To a certain extent, it does. If you have a barrier that cannot be easily
crossed by the organism in question, and there is no evidence that it did
not exist at some time in the past (especially if there *is* evidence that
it has always existed), then until you come up with contradictory evidence
the conclusion is that the organisms dispersed across the barrier.
> You say "there is no
> evidence at all that the Hawaiian Islands have been anything other than
> always isolated". One would need to ask what "evidence" you would
> require. If you are looking only for the presence, for example, of
> continental rock remains, you might never find evidence (although such
> evidence has been found for at least one mid Atlantic ridge island).
*Any* evidence would be enough to have a discussion. So far you keep
saying that there is evidence that the Hawaiian Islands are vicariant but
have given nothing in support.
> If one limits geological 'evidence' to the rocks themselves and the
> accepted interpretations of geologists biogeography will never be a
> science since it cannot independently predict history. As for Hawaii
> there is indeed biogeographic evidence for its biota having been
> inherited in part from an in situ Pacific biota.
Sure, but if you're talking about a biota that is called "Pacific" because
it is composed of species that disperse among the islands, it has nothing
to do with vicariance.
quoting from your reply to Neal:
> For example, the connection between Hawaii and Tahiti may be correlated
> with the geological theory suggesting some of the Hawaiian chain
> originated in the south. But then some would argue that the island
> integration was never close enough to allow direct terrestrial or
> shallow marine transfer. Perhaps so, but the meta-population theory does
> not require that such organisms cannot have the opportunity to move over
> water through their means of dispersal. The vicariism just means that
> the process was local rather than regional.

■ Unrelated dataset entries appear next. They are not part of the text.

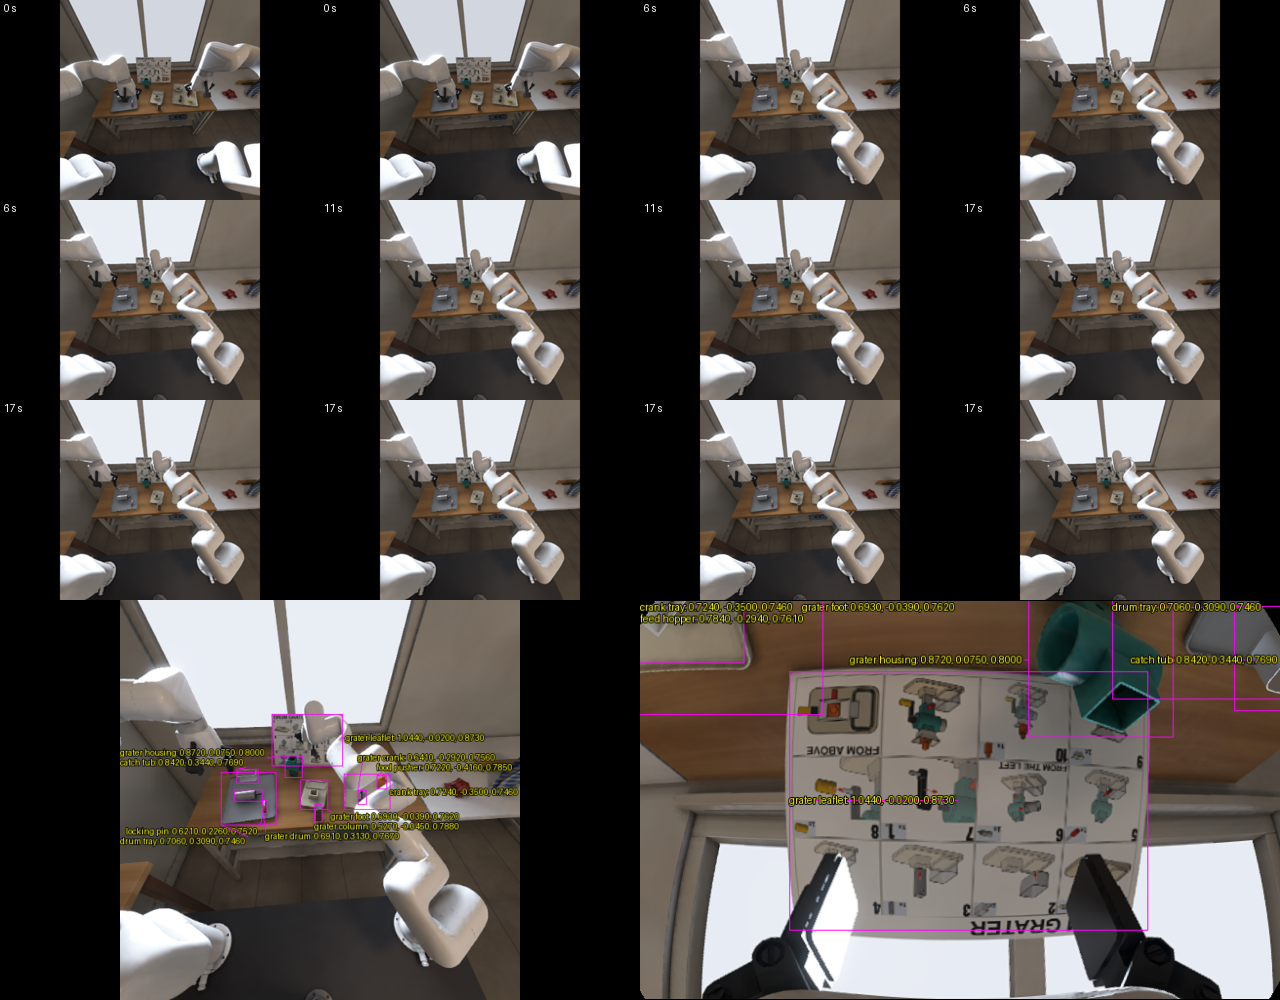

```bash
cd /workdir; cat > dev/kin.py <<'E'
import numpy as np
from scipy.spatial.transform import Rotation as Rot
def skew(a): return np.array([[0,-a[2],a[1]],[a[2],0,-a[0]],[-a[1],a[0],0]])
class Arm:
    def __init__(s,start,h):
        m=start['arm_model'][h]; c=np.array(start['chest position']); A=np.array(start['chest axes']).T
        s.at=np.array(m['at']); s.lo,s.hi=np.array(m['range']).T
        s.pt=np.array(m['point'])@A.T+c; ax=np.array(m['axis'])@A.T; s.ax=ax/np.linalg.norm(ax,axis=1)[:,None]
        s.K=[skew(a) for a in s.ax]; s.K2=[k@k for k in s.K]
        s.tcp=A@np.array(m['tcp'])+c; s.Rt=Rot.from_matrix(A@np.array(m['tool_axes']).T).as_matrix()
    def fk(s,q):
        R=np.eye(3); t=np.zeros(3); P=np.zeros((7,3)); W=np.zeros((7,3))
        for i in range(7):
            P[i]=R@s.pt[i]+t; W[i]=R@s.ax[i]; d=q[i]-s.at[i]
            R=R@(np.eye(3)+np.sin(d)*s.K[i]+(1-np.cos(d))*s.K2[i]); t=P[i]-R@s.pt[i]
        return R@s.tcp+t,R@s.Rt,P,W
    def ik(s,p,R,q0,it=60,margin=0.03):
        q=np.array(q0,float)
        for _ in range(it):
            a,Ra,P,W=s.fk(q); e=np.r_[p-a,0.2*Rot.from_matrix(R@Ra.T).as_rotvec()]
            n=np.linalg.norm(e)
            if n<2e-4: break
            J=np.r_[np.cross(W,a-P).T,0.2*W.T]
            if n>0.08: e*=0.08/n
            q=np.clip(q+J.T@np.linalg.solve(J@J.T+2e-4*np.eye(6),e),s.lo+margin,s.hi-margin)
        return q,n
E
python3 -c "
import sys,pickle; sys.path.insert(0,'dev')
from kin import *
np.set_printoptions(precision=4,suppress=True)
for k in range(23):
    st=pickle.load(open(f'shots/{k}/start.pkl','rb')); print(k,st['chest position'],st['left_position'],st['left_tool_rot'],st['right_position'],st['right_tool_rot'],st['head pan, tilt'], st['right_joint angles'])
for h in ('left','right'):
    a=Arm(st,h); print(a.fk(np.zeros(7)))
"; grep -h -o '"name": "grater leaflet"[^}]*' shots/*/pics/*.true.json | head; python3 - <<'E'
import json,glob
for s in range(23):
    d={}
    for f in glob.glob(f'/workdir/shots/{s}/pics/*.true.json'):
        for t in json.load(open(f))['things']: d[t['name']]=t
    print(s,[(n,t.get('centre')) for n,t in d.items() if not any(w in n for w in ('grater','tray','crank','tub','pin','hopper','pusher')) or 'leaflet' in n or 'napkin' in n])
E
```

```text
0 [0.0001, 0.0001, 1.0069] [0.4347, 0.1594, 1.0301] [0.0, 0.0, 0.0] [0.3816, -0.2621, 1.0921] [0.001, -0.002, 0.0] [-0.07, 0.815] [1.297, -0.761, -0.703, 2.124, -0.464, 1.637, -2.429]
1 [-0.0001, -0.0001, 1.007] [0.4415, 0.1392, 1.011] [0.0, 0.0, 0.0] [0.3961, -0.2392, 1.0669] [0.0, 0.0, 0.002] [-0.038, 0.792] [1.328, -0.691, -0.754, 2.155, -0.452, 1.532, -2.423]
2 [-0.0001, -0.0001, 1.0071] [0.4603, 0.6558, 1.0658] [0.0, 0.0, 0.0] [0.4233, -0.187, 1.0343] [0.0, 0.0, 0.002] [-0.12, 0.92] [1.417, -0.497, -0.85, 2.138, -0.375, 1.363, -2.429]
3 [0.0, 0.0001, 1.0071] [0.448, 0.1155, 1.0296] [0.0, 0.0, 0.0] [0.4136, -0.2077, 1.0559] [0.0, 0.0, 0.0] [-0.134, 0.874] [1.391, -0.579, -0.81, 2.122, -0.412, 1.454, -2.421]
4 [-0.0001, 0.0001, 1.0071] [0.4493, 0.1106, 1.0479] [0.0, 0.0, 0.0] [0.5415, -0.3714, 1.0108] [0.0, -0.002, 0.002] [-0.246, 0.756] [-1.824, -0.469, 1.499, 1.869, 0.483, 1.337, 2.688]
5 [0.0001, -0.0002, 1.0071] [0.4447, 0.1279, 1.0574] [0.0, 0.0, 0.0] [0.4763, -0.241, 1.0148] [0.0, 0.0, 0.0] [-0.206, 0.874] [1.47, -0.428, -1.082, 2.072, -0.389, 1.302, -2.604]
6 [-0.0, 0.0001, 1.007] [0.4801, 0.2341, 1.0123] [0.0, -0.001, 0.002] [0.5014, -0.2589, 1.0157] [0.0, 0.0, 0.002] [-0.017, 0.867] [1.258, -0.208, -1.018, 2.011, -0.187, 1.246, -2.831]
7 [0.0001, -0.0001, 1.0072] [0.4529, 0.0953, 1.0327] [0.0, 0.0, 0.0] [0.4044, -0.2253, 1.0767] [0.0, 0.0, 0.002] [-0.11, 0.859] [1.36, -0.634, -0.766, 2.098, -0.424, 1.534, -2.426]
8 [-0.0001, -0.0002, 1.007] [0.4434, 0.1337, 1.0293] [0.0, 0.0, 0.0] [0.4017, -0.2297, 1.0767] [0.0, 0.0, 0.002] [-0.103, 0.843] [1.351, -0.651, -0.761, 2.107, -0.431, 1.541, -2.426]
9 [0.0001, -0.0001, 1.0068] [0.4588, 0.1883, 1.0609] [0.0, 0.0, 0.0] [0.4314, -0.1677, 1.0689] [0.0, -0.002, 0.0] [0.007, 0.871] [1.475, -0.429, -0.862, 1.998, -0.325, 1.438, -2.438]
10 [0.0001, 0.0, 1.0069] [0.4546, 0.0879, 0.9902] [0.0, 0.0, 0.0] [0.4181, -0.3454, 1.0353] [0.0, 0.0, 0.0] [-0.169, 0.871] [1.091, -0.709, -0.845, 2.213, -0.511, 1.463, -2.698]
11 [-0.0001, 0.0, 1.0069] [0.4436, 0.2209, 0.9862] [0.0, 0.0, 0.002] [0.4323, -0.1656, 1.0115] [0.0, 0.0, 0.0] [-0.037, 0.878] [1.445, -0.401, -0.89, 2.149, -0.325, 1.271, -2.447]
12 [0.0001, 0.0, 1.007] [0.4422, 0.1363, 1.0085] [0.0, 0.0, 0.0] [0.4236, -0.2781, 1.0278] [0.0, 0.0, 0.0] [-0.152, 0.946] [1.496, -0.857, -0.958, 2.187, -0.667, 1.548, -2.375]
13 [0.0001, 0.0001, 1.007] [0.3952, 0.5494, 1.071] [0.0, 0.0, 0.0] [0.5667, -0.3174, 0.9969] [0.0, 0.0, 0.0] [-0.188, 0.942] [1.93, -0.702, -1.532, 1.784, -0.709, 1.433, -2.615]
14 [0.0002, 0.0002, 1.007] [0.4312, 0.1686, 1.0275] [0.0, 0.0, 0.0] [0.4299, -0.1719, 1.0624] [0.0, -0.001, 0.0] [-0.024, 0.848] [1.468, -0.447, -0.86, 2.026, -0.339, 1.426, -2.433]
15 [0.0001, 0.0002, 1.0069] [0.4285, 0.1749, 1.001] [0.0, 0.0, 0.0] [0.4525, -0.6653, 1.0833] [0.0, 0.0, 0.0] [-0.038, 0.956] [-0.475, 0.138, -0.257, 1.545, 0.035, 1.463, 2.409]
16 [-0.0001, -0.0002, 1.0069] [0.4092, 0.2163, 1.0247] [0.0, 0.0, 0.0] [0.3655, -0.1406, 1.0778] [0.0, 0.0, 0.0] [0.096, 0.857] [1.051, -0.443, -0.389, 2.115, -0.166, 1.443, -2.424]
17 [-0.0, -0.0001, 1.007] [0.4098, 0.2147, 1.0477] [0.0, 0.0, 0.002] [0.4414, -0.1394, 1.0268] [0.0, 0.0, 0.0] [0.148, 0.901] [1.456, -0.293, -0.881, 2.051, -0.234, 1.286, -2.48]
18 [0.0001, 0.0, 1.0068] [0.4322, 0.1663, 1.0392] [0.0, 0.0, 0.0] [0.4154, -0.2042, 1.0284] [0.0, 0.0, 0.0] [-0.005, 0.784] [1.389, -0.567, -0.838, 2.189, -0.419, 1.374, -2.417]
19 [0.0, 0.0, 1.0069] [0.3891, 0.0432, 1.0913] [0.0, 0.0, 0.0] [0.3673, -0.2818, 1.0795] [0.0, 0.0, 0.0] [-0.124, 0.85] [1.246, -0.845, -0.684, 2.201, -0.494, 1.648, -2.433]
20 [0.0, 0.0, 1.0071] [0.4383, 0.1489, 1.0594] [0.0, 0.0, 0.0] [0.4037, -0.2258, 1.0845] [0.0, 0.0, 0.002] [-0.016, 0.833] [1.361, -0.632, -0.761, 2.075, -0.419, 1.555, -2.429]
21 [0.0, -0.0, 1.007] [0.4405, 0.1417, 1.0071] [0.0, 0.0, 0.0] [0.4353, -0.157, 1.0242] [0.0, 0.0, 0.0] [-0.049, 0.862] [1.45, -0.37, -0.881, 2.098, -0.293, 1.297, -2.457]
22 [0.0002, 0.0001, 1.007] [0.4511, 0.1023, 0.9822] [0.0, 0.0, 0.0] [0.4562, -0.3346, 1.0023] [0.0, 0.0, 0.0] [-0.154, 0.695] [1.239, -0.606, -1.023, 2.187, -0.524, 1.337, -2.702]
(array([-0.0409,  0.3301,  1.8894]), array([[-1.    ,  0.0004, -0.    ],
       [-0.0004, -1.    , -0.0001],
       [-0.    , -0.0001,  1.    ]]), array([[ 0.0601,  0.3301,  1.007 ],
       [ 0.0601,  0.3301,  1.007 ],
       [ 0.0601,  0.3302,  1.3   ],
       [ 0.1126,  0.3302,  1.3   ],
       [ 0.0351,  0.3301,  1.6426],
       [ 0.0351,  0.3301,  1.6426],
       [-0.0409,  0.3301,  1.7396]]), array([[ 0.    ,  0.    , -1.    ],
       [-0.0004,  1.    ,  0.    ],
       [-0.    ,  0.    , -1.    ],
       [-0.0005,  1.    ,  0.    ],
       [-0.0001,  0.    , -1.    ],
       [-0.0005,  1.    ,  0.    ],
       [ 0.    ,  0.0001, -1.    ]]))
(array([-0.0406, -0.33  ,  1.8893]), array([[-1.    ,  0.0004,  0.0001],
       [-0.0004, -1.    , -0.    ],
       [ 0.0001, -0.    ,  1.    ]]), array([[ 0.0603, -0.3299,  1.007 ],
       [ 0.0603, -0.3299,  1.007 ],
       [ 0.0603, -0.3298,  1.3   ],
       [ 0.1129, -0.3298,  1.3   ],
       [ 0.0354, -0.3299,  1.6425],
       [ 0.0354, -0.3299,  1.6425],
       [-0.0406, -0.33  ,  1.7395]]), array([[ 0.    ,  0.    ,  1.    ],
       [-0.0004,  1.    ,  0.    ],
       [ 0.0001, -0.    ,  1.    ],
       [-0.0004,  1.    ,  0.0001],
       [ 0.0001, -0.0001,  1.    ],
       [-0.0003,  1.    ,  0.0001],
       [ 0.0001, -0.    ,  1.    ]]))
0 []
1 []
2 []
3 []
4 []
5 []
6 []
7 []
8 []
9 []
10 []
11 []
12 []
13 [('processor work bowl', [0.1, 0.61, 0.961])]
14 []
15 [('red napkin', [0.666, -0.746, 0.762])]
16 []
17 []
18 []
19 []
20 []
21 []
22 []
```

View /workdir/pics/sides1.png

I think there are two problems with this discussion. First is that you
seem to be using a different definition of "vicariance" than everyone
else. My interpretation of it is that you have one continuous,
interbreeding population (or metapopulation, if you like) that diverges
into separate species when a barrier arises; it does not just mean
short-distance dispersal. Island-hopping, even across an island arc, is
still dispersal because you have a rare event of crossing a pre-existing
barrier to establish a population where there was none before. In some
cases speciation might be considered vicariant if the barrier begins small
and increases to the point that dispersal across it is too rare to
maintain interbreeding, but that depends on the kind of organism and
barrier you're talking about.
> As to what is the final answer to the pacific, I don't know. Perhaps it
> is an expanding earth, mobile micro-continents, upraised basaltic
> plateaus, or mobile island arcs. It is that uncertainty which makes the
> Pacific of particular interest - at least to me. Perhaps rather than
> subordinating biogeography to the Pacific Ocean model biogeographers
> could be in a position to really investigate alternative possibilities.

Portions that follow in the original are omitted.